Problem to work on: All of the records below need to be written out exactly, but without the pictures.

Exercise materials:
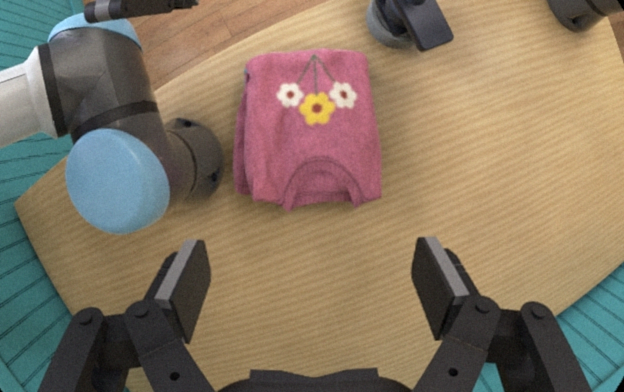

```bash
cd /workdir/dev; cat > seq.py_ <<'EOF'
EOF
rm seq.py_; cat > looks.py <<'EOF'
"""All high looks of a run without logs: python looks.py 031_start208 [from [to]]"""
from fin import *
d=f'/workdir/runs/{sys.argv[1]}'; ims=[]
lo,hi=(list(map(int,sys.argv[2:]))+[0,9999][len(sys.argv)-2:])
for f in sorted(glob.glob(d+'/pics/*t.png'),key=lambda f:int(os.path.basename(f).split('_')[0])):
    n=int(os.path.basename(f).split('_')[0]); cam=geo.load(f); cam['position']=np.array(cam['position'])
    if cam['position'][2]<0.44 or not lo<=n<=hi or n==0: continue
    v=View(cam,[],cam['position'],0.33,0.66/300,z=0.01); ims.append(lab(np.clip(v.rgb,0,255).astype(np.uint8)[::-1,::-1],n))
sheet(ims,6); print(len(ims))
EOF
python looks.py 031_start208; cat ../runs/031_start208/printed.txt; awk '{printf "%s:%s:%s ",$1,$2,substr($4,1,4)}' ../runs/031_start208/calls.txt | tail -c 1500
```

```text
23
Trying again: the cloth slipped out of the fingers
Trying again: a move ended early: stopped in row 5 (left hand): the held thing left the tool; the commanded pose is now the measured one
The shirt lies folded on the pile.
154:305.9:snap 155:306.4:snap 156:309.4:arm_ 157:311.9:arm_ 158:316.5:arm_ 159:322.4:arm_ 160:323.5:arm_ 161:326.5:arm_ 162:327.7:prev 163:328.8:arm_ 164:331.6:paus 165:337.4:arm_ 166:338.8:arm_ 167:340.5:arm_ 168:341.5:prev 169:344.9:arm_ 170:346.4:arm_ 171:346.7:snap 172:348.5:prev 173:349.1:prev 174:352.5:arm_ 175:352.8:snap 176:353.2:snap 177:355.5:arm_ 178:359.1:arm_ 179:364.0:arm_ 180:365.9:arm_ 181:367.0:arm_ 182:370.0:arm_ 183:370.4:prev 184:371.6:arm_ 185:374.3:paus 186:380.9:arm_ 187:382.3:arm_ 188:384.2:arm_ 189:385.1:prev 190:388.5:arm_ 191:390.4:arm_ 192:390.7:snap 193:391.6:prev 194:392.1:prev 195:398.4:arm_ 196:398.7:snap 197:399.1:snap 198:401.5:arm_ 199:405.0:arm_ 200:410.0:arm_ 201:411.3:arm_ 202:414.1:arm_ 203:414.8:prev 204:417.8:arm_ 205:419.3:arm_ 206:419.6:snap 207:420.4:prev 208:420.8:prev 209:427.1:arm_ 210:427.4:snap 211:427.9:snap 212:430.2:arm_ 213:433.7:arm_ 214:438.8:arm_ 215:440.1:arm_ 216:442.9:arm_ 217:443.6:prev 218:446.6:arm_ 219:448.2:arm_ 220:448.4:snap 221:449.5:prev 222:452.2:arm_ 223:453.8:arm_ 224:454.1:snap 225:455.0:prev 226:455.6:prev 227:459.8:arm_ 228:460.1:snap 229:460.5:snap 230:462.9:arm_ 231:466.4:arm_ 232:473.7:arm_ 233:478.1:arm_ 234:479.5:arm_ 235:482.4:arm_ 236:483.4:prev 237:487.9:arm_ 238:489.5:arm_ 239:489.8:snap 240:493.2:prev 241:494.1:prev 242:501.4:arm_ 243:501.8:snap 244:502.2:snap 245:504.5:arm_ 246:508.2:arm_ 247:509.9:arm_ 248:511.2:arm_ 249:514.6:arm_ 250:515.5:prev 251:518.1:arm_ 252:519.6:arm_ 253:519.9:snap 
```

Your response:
```bash
cd /workdir/dev; cat > seq.py_ <<'EOF'
EOF
rm seq.py_; cat > looks.py <<'EOF'
"""All high looks of a run without logs: python looks.py 031_start208 [from [to]]"""
from fin import *
d=f'/workdir/runs/{sys.argv[1]}'; ims=[]
lo,hi=(list(map(int,sys.argv[2:]))+[0,9999][len(sys.argv)-2:])
for f in sorted(glob.glob(d+'/pics/*t.png'),key=lambda f:int(os.path.basename(f).split('_')[0])):
    n=int(os.path.basename(f).split('_')[0]); cam=geo.load(f); cam['position']=np.array(cam['position'])
    if cam['position'][2]<0.44 or not lo<=n<=hi or n==0: continue
    v=View(cam,[],cam['position'],0.33,0.66/300,z=0.01); ims.append(lab(np.clip(v.rgb,0,255).astype(np.uint8)[::-1,::-1],n))
sheet(ims,6); print(len(ims))
EOF
python looks.py 031_start208; cat ../runs/031_start208/printed.txt; awk '{printf "%s:%s:%s ",$1,$2,substr($4,1,4)}' ../runs/031_start208/calls.txt | tail -c 1500
```

```text
23
Trying again: the cloth slipped out of the fingers
Trying again: a move ended early: stopped in row 5 (left hand): the held thing left the tool; the commanded pose is now the measured one
The shirt lies folded on the pile.
154:305.9:snap 155:306.4:snap 156:309.4:arm_ 157:311.9:arm_ 158:316.5:arm_ 159:322.4:arm_ 160:323.5:arm_ 161:326.5:arm_ 162:327.7:prev 163:328.8:arm_ 164:331.6:paus 165:337.4:arm_ 166:338.8:arm_ 167:340.5:arm_ 168:341.5:prev 169:344.9:arm_ 170:346.4:arm_ 171:346.7:snap 172:348.5:prev 173:349.1:prev 174:352.5:arm_ 175:352.8:snap 176:353.2:snap 177:355.5:arm_ 178:359.1:arm_ 179:364.0:arm_ 180:365.9:arm_ 181:367.0:arm_ 182:370.0:arm_ 183:370.4:prev 184:371.6:arm_ 185:374.3:paus 186:380.9:arm_ 187:382.3:arm_ 188:384.2:arm_ 189:385.1:prev 190:388.5:arm_ 191:390.4:arm_ 192:390.7:snap 193:391.6:prev 194:392.1:prev 195:398.4:arm_ 196:398.7:snap 197:399.1:snap 198:401.5:arm_ 199:405.0:arm_ 200:410.0:arm_ 201:411.3:arm_ 202:414.1:arm_ 203:414.8:prev 204:417.8:arm_ 205:419.3:arm_ 206:419.6:snap 207:420.4:prev 208:420.8:prev 209:427.1:arm_ 210:427.4:snap 211:427.9:snap 212:430.2:arm_ 213:433.7:arm_ 214:438.8:arm_ 215:440.1:arm_ 216:442.9:arm_ 217:443.6:prev 218:446.6:arm_ 219:448.2:arm_ 220:448.4:snap 221:449.5:prev 222:452.2:arm_ 223:453.8:arm_ 224:454.1:snap 225:455.0:prev 226:455.6:prev 227:459.8:arm_ 228:460.1:snap 229:460.5:snap 230:462.9:arm_ 231:466.4:arm_ 232:473.7:arm_ 233:478.1:arm_ 234:479.5:arm_ 235:482.4:arm_ 236:483.4:prev 237:487.9:arm_ 238:489.5:arm_ 239:489.8:snap 240:493.2:prev 241:494.1:prev 242:501.4:arm_ 243:501.8:snap 244:502.2:snap 245:504.5:arm_ 246:508.2:arm_ 247:509.9:arm_ 248:511.2:arm_ 249:514.6:arm_ 250:515.5:prev 251:518.1:arm_ 252:519.6:arm_ 253:519.9:snap 
```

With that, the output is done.